I think that we all agree that there is a looming pension funding problem in the Commonwealth. Knowing this, I read with interest of the Harrisburg meeting yesterday calling to attention ongoing issues between the Pennsylvania State Education Association (PSEA) and the State Education Committee. Sen. Dinniman is the minority chair of the Education Committee and is obviously frustrated and spoke out regarding the lack of cooperation on part of the teacher union. (Article on this subject appears in today’s PA Independent, see below).

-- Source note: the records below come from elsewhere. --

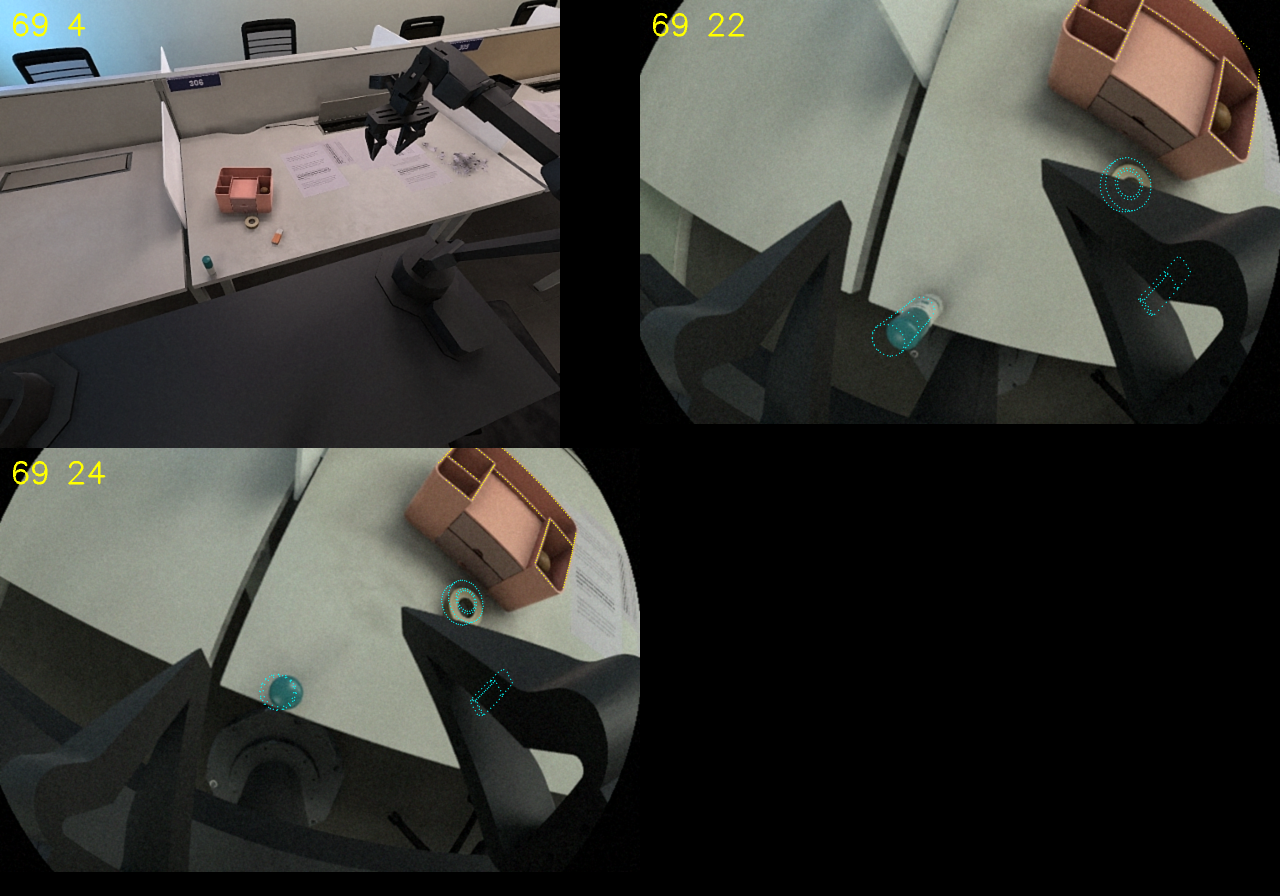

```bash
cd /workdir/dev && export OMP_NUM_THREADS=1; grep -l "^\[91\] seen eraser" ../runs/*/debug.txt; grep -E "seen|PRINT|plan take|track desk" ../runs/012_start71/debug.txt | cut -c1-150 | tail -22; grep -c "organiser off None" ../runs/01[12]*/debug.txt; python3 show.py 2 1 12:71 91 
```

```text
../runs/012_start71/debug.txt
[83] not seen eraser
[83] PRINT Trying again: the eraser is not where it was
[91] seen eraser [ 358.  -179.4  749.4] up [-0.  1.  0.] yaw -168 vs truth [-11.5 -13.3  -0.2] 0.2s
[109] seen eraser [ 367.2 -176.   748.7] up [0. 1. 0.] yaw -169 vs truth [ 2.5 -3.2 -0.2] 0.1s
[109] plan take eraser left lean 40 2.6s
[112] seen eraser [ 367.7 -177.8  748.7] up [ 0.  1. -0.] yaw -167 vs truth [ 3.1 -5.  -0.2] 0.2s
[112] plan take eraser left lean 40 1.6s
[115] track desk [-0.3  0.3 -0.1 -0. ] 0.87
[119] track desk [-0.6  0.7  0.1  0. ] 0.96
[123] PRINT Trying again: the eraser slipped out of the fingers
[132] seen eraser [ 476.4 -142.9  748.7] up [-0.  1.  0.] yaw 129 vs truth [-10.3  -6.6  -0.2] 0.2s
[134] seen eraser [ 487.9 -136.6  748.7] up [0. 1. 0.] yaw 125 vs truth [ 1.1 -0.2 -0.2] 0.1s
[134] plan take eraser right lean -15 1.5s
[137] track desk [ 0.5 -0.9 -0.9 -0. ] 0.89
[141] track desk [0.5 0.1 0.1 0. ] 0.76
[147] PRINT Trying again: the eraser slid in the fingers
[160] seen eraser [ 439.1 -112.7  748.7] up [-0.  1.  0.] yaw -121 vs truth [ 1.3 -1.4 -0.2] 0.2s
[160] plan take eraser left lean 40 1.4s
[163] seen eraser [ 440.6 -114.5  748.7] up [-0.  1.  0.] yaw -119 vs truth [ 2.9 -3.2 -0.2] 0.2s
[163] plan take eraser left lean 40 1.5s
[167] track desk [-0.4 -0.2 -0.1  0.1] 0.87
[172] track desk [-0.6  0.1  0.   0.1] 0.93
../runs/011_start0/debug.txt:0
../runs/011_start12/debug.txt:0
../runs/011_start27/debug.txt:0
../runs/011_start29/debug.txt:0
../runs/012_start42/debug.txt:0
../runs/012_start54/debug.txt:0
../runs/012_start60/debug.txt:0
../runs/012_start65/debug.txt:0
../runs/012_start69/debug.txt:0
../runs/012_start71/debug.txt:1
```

For those that are interested, here is the link for the TESD teacher’s collective bargaining agreement, 2008-2012. I am not sure exactly when contract negotiations begin for the next contract but in review of the contract, I found the following which may indicate that discussions on the next contract would start in 2011. Is this correct? Tomorrow is the scheduled date for Methacton School District teacher’s strike . . . however, in an effort to ward off the strike there is a negotiation session scheduled for 8 PM tonight between the Methacton School District and teacher union representatives. I’m guessing that the Tredyffrin-Easttown teacher local president Peter DePiano will be closely watching Methacton.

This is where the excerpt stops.